Thursday, August 22, 2019

Why do we dream?

1. The experience of dreaming exerts a perennial fascination. Why do we dream? I can only speculate. 

Scientists have no agreed-upon explanation. If you're a physicalist, then the question is what if, any, biological function dreams have. If you're Darwinian, then you seek an evolutionary explanation. 

But what about from a Christian dualist perspective? 

2. Perhaps the question of why we dream is related in part to the question of why we play. Dreams are the mind at play. Maybe the mind requires a certain amount of daily unstructured time to retain sanity. 

3. In addition, dreams are a witness to the existence of the immaterial soul. Although the dreamer is embodied, a sleeper in bed, yet within the world of the dream it's a sensory world without physicality. So a theological function of dreams may be to remind us that reality isn't confined to bodies or physical experience. Dreams are an emblem of personal existence that survives the dissolution of the body. We can leave the body behind but still take a lot with us. In that respect, dreams are a bridge between this life and the afterlife. A token of the intermediate state. 

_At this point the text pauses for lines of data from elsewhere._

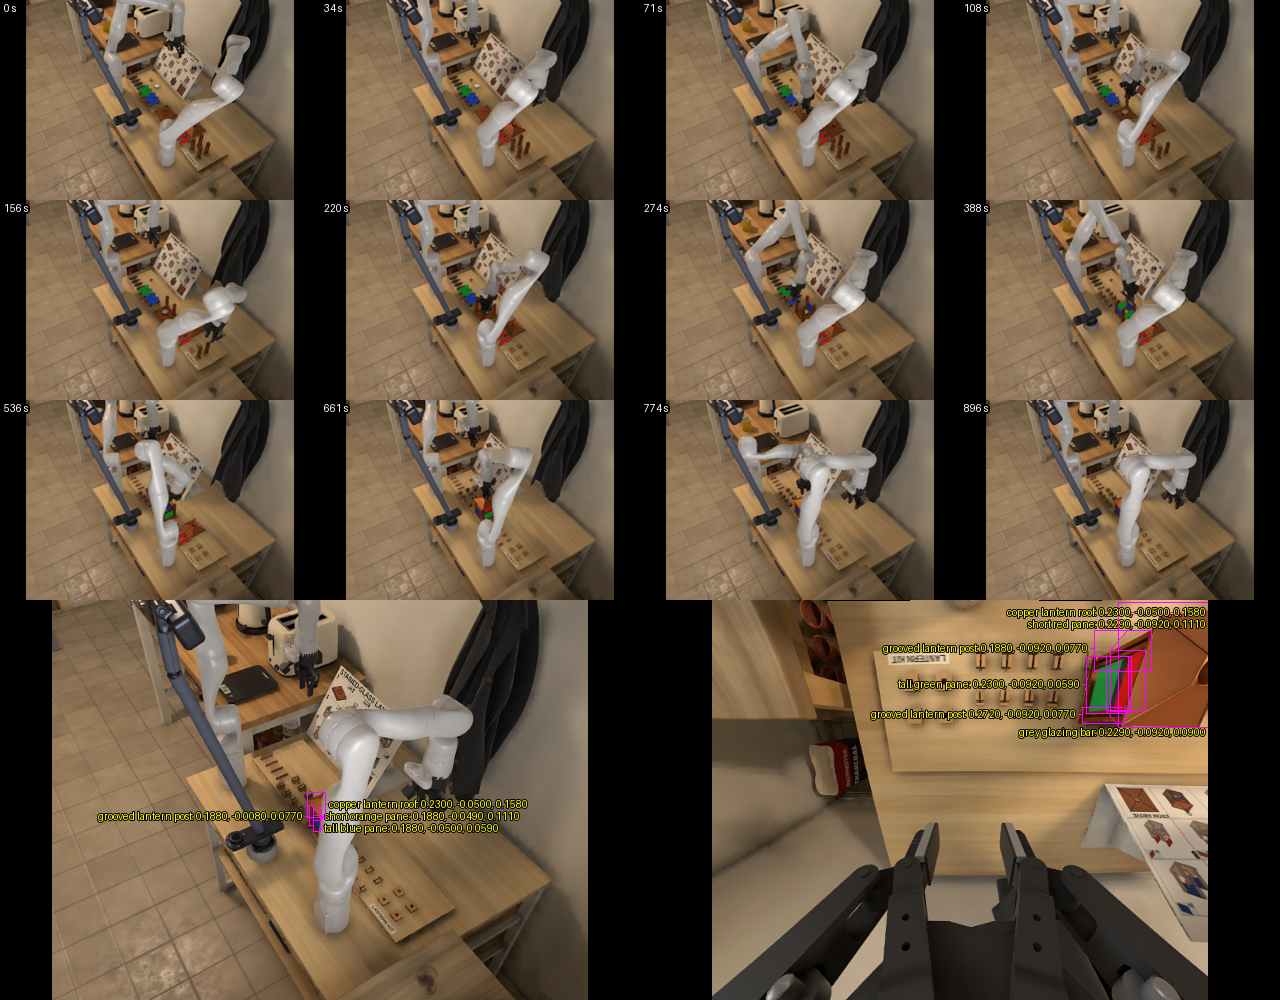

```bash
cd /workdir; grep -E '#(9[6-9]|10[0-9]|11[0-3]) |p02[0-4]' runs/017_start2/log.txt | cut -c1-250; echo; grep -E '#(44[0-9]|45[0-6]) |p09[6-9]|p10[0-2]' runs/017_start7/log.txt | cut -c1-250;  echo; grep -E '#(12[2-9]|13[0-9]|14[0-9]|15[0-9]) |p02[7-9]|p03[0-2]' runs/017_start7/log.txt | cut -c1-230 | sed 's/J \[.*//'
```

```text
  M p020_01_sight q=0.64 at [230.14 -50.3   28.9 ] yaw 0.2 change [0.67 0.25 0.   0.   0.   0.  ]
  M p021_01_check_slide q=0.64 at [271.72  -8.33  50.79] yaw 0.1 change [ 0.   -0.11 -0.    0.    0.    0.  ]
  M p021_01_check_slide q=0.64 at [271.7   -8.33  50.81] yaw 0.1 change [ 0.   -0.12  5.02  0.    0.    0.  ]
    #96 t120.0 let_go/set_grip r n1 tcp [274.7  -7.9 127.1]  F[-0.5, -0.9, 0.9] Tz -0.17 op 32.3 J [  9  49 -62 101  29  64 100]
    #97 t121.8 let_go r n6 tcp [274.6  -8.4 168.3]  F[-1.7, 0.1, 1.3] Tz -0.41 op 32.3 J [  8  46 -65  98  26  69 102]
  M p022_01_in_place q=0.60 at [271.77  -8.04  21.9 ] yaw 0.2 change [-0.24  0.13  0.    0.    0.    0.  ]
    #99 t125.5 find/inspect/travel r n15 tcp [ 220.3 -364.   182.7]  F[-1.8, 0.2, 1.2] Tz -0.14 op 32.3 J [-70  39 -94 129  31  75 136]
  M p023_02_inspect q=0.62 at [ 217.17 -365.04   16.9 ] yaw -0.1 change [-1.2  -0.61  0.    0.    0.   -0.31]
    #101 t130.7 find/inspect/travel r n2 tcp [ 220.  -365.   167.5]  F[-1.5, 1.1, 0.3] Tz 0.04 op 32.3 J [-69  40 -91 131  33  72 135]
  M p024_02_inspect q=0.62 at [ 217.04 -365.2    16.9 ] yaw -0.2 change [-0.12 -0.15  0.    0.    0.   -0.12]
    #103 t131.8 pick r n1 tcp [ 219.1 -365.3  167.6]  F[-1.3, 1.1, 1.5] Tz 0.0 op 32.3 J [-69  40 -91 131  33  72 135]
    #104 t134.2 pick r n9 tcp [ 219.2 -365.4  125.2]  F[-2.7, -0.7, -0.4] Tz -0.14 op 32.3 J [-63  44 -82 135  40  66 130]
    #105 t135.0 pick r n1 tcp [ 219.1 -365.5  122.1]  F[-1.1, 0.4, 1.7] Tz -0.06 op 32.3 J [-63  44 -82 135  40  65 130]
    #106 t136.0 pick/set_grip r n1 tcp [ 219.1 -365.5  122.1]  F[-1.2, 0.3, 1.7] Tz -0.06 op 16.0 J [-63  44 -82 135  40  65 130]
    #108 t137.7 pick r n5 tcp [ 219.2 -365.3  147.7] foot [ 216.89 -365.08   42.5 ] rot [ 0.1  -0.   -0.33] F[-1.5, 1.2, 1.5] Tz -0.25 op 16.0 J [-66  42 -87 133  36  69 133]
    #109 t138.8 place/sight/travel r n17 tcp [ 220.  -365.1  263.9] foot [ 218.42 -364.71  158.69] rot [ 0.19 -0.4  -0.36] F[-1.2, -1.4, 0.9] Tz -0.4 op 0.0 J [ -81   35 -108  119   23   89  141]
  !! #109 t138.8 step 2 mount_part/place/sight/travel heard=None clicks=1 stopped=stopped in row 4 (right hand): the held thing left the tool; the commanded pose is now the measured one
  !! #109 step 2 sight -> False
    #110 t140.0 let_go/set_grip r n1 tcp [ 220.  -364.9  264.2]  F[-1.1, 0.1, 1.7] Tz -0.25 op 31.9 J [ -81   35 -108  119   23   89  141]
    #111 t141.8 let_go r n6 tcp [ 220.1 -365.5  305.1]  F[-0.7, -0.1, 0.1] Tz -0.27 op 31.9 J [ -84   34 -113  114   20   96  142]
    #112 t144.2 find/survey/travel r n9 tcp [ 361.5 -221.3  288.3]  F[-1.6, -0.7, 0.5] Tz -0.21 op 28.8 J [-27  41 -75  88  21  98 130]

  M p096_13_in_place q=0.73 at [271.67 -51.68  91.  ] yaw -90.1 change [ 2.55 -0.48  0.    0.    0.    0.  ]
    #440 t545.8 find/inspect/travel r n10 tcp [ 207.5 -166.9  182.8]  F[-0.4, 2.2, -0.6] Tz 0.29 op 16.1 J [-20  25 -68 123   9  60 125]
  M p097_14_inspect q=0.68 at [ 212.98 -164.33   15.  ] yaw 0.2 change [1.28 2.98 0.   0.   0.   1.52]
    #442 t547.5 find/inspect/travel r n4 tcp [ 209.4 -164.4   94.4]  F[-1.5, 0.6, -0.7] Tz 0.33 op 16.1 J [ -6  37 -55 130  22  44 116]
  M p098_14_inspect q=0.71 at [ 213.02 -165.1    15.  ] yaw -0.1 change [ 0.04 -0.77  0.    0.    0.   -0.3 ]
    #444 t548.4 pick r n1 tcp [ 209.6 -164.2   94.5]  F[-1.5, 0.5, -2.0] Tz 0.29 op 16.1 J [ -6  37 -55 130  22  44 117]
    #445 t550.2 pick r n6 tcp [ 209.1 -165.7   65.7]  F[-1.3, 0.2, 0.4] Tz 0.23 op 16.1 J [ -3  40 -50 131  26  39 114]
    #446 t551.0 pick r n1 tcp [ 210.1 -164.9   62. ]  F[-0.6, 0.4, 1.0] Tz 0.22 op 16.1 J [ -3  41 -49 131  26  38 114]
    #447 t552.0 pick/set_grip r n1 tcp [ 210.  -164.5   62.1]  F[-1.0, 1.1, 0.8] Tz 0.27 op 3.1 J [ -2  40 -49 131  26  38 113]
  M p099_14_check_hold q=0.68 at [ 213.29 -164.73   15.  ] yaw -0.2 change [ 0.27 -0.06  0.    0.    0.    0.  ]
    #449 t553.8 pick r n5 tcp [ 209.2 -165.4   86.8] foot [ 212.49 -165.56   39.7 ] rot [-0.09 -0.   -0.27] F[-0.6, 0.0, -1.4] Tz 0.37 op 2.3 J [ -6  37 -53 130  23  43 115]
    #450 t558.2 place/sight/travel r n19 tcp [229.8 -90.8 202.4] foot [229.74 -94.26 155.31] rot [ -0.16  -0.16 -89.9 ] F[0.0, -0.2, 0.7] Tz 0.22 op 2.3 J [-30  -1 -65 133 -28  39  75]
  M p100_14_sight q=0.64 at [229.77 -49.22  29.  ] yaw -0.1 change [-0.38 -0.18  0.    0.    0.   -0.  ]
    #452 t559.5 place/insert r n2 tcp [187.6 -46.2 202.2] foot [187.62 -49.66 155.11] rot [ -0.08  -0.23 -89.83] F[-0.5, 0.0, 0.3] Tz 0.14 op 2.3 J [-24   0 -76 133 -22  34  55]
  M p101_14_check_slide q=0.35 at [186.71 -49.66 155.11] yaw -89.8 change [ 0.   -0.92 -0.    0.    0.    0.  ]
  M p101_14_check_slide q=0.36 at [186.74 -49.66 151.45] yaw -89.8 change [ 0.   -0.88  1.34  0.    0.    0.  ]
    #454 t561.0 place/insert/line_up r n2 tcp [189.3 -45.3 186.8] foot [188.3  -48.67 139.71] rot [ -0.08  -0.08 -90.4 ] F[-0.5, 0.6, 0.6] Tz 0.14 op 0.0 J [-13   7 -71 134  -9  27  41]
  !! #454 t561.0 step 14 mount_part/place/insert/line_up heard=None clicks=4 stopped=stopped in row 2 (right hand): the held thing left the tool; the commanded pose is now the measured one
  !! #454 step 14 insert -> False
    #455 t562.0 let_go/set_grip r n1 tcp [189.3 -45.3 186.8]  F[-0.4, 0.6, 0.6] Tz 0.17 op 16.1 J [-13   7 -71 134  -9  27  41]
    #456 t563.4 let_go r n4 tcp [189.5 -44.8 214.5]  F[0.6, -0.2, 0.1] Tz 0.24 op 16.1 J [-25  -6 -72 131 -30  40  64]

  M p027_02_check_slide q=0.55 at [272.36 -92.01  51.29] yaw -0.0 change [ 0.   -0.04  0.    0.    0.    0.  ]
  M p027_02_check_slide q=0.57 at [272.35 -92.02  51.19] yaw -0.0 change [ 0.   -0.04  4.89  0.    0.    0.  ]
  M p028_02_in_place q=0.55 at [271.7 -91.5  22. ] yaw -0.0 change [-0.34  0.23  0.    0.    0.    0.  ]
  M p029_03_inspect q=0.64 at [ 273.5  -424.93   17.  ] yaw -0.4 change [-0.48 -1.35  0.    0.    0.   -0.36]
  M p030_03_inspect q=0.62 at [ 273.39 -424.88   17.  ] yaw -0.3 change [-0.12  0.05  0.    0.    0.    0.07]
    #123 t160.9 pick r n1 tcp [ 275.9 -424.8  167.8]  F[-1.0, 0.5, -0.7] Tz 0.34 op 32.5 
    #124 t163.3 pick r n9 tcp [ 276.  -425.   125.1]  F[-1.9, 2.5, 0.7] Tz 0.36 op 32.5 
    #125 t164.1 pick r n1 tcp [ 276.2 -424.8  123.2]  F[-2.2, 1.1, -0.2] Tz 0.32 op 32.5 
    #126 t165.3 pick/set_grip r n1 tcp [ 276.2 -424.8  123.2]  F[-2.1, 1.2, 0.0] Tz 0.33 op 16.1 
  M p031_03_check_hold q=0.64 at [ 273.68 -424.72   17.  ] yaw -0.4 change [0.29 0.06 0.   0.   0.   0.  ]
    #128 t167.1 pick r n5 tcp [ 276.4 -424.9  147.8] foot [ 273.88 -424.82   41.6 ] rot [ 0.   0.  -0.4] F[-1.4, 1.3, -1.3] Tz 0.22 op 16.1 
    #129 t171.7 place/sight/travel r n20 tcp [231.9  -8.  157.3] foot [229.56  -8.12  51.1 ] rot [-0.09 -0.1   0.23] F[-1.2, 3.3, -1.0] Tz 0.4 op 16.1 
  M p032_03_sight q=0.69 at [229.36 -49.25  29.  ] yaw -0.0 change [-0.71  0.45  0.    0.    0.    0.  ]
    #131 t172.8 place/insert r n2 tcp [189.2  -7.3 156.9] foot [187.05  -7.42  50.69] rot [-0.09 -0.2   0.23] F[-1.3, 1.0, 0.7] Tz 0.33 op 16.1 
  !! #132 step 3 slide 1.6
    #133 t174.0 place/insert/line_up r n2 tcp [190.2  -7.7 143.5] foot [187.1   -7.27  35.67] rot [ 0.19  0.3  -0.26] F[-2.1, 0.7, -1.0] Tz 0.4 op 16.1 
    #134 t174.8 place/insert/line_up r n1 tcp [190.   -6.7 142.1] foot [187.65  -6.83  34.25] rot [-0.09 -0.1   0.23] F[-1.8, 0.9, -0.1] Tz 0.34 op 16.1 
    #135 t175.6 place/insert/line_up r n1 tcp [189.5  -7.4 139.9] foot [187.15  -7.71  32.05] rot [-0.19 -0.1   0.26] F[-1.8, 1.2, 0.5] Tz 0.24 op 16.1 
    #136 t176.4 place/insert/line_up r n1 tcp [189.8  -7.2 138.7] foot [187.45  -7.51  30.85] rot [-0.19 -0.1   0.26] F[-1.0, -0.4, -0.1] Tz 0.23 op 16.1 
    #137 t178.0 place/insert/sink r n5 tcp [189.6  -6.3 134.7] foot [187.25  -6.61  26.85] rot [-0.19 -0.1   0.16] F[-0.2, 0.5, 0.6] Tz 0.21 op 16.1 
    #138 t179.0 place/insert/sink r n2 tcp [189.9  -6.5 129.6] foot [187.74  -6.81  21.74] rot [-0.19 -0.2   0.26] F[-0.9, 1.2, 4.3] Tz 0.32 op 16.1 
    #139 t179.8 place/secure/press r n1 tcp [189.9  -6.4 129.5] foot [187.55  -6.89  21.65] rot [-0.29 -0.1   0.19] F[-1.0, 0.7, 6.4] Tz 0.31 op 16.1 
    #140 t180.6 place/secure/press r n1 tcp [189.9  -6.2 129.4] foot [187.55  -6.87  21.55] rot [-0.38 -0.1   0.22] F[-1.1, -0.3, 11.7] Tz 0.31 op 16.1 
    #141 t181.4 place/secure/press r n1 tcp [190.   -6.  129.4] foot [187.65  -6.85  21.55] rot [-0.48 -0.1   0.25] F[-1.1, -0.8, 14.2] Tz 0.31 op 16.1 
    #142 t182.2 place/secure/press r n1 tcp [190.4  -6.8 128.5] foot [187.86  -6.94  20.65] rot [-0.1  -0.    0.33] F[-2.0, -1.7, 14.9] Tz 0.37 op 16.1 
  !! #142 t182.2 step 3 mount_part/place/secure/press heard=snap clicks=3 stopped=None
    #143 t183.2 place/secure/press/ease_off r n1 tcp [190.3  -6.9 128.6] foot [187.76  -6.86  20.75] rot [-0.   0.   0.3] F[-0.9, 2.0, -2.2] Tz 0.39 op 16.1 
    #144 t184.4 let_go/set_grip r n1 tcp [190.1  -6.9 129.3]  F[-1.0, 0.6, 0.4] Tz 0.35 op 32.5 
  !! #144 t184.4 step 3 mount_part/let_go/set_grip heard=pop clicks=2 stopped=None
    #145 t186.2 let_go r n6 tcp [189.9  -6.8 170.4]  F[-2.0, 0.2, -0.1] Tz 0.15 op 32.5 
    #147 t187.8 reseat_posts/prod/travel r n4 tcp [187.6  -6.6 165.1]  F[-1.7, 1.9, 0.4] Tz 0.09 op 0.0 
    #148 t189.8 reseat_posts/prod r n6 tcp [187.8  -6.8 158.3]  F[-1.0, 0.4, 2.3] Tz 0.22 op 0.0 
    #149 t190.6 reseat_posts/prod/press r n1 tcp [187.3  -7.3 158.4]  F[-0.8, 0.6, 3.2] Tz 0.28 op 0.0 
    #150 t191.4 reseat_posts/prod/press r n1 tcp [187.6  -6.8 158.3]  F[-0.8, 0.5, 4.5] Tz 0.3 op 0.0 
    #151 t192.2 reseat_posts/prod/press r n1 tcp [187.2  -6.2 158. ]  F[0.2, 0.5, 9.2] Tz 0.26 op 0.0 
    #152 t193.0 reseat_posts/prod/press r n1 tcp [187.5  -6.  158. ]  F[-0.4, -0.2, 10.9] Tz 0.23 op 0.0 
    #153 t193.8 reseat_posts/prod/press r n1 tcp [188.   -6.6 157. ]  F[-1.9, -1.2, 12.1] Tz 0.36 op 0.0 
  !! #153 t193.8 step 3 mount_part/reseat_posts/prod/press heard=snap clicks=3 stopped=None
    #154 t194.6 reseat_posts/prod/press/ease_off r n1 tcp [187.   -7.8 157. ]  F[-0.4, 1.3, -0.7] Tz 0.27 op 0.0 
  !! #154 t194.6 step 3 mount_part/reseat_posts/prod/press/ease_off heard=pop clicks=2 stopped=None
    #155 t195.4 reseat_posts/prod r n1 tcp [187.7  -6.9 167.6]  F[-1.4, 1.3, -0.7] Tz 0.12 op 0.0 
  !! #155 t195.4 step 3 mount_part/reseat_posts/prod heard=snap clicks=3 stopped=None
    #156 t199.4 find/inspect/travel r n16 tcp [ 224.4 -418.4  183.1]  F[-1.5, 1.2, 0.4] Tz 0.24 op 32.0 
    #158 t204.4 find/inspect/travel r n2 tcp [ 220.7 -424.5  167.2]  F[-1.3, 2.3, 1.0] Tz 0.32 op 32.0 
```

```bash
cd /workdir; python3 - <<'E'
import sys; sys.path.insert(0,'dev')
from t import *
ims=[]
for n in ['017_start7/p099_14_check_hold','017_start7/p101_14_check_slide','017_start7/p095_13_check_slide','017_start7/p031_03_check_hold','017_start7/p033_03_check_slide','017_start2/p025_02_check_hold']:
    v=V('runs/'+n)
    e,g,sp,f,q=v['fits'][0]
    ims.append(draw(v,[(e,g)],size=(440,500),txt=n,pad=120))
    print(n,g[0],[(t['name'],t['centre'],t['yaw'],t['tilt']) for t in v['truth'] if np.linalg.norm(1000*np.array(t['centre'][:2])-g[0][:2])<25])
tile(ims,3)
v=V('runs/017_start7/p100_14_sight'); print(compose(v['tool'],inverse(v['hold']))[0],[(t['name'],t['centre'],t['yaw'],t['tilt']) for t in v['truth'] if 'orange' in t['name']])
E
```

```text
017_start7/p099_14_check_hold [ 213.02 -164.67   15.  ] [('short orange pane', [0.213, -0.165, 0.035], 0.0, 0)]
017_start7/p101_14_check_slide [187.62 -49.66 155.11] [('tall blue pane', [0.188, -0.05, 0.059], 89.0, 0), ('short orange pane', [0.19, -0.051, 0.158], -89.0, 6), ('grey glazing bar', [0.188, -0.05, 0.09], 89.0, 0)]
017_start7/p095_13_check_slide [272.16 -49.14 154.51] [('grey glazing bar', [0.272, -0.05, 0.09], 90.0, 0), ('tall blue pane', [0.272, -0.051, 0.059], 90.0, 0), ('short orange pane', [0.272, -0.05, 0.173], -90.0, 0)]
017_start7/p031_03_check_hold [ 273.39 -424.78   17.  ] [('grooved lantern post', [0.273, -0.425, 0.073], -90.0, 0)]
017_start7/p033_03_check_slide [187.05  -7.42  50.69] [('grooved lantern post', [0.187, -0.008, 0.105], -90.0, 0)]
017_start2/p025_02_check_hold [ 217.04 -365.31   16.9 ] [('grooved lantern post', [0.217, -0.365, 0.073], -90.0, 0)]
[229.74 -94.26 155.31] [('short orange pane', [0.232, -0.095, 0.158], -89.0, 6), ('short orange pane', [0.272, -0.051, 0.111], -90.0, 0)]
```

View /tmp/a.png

They can help us from becoming too attached to this life and this world. Too fearful to let go. They provide something to step into. Material existence isn't the sum total of reality. There's something ahead as well as behind. 

4. In addition, dreams can link us to dead relatives. I'm not saying that as a rule, the dead actually visit us in dreams. Generally, I'd say the encounter is imaginary, based on memory. But it reminds us of those who've gone before. It keeps them fresh in our memories. And that, too, may be a psychological bridge. We're on one side while they are on the other side, but dreams form a symbolic window. Although we're separated by the river of death, we can see each other standing on the riverbanks, awaiting reunion. 

5. Then there are supernatural dreams. God sometimes uses the medium of dreams to communicate. Or he may give permission for a sainted relative to make contact if the dreamer is undergoing a crisis and needs some timely encouragement. 

Conversely, there can be supernatural nightmares that shake unbelievers out of their spiritual complacency. In addition, I presume that those who dabble in witchcraft may open a terrifying door, where evil spirits haunt them in nightmares. 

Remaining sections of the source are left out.